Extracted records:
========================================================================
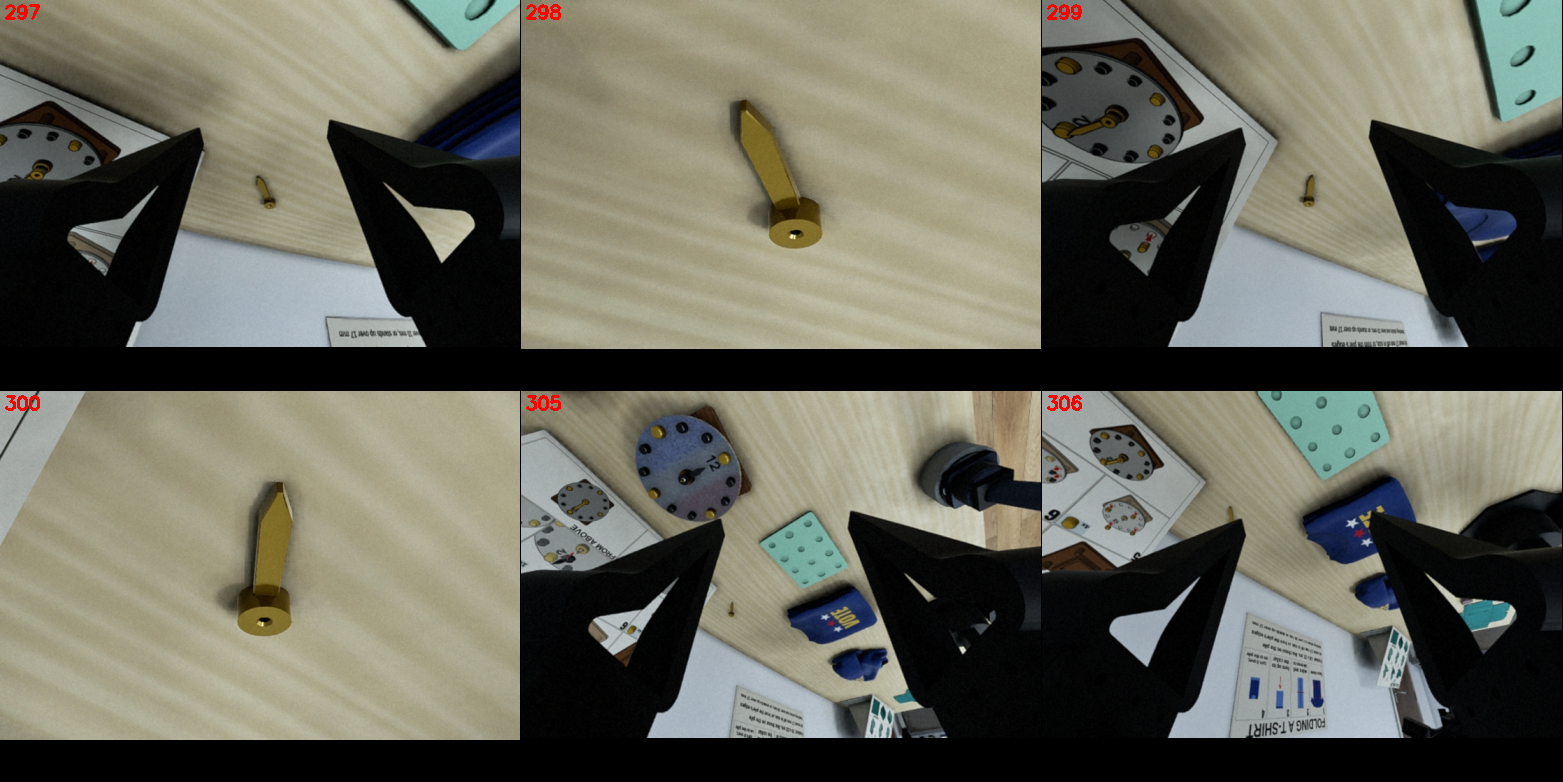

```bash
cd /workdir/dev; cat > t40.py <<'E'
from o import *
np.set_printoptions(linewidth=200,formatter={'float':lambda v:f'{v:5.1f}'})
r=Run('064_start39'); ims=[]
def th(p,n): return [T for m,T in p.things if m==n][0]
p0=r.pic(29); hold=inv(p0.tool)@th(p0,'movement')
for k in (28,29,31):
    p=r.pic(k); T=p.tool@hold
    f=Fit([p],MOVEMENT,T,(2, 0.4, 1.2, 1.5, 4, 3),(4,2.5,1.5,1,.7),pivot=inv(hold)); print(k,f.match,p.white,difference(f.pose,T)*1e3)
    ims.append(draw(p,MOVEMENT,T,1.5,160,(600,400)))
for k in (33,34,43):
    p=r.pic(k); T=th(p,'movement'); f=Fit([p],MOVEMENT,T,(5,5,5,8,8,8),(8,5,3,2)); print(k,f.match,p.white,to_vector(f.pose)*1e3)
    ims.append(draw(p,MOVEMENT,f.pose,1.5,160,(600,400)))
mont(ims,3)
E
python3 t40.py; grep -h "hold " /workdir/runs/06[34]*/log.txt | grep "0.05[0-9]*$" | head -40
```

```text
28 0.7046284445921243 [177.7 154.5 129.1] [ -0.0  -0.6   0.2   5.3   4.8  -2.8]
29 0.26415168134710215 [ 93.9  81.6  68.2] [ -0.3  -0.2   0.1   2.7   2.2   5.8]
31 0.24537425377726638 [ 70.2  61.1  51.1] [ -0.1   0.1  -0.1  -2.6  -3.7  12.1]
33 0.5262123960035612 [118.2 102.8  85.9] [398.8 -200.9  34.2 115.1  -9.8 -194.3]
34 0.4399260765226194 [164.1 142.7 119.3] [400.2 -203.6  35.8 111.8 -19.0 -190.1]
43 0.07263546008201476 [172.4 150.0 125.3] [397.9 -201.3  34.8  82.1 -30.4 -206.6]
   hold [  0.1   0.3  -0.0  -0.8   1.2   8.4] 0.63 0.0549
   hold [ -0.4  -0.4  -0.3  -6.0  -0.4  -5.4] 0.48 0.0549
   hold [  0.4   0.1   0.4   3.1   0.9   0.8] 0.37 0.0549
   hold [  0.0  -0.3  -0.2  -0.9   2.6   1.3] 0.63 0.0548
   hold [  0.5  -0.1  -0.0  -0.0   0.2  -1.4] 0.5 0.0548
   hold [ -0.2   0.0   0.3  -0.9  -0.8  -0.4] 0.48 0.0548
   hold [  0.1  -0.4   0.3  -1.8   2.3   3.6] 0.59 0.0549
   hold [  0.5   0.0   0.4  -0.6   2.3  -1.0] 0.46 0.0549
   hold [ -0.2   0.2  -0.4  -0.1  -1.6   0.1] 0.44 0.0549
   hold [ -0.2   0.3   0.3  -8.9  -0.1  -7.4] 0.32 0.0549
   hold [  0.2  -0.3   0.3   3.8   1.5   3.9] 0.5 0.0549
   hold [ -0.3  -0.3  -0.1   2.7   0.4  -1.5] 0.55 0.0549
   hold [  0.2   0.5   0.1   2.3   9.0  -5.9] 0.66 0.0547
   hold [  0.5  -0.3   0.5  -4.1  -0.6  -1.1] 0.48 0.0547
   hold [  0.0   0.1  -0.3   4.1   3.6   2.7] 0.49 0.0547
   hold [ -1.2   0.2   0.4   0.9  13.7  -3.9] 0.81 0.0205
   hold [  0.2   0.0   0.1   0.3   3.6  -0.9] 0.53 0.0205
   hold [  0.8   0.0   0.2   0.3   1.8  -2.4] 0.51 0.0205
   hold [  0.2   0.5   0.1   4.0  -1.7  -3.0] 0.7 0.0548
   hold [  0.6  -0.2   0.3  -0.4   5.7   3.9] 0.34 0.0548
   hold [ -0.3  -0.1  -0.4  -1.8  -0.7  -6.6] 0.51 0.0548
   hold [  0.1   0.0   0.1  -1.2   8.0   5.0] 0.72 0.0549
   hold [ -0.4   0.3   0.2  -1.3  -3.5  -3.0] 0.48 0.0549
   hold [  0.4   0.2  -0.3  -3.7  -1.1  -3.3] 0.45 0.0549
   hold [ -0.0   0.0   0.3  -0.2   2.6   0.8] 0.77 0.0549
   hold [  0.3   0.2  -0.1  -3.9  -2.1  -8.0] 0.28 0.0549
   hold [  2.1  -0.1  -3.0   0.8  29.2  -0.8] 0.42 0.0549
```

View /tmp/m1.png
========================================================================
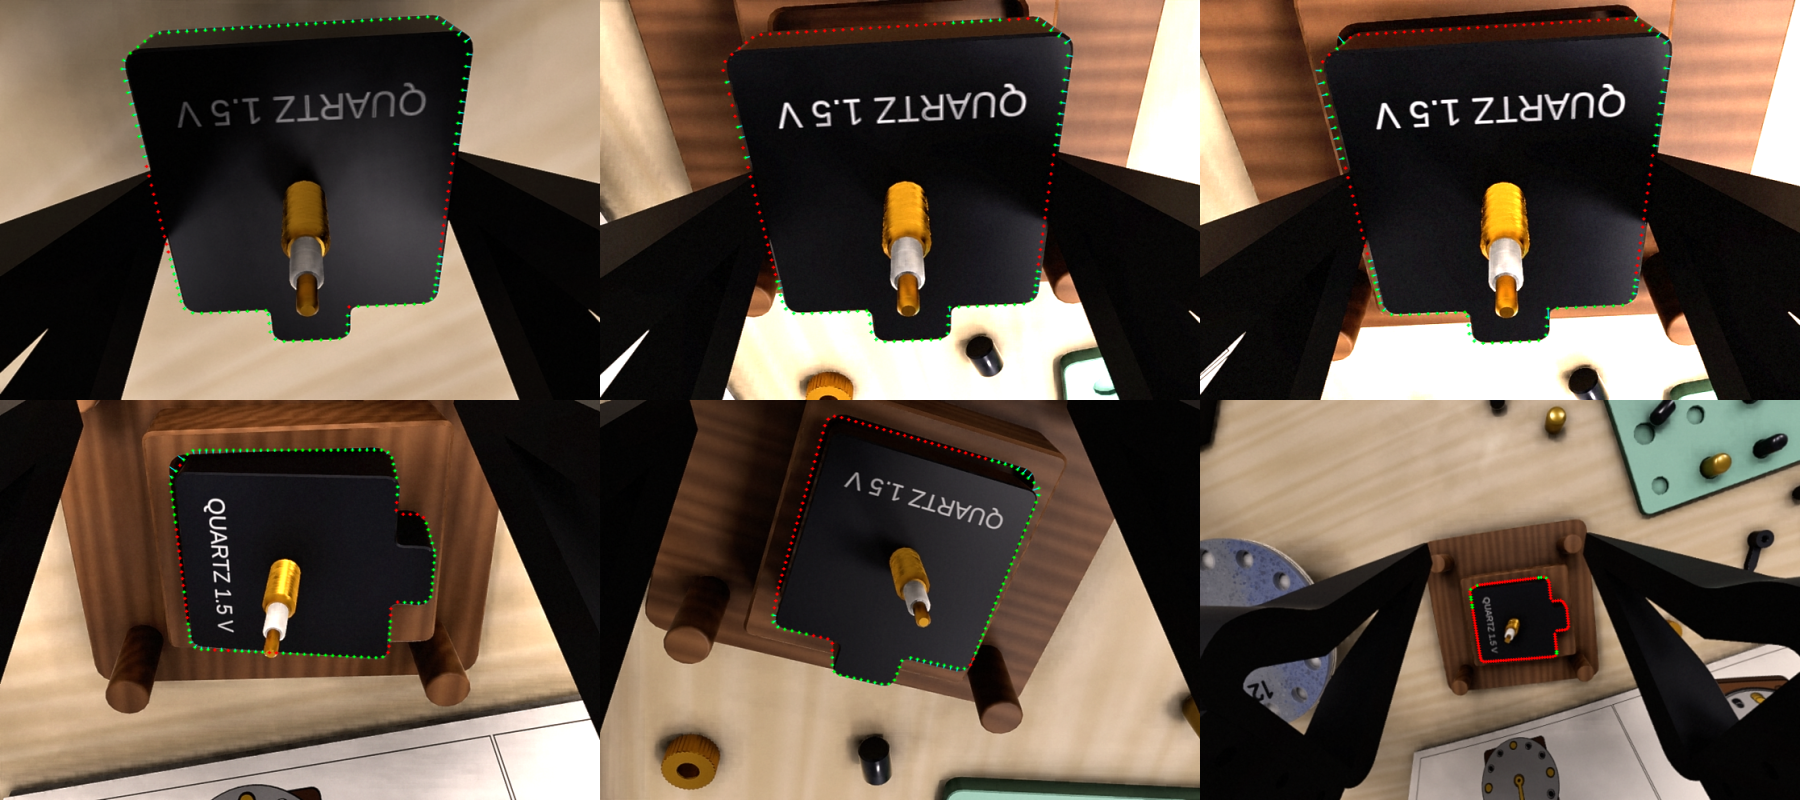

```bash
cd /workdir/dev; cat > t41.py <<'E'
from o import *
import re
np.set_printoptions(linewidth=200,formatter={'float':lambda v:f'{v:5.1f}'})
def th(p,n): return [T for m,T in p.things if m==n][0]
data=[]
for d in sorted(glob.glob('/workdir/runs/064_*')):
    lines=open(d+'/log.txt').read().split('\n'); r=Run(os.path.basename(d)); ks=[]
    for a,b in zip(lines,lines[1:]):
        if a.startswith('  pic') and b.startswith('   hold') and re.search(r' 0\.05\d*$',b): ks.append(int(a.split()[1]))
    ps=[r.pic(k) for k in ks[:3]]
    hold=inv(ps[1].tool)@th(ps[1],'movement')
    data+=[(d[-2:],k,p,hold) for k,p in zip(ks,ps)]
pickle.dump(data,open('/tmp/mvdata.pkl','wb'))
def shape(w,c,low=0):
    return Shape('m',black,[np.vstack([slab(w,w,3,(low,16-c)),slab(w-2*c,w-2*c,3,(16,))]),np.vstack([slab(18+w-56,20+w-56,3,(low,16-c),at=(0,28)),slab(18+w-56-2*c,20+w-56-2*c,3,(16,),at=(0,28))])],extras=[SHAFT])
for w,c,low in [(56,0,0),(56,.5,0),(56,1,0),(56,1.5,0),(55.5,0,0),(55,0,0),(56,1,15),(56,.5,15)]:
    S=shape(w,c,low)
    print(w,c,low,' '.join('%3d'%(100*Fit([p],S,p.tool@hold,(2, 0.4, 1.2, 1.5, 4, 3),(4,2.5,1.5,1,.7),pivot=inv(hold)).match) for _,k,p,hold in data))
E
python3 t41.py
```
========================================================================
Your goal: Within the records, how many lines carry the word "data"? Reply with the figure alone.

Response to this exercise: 4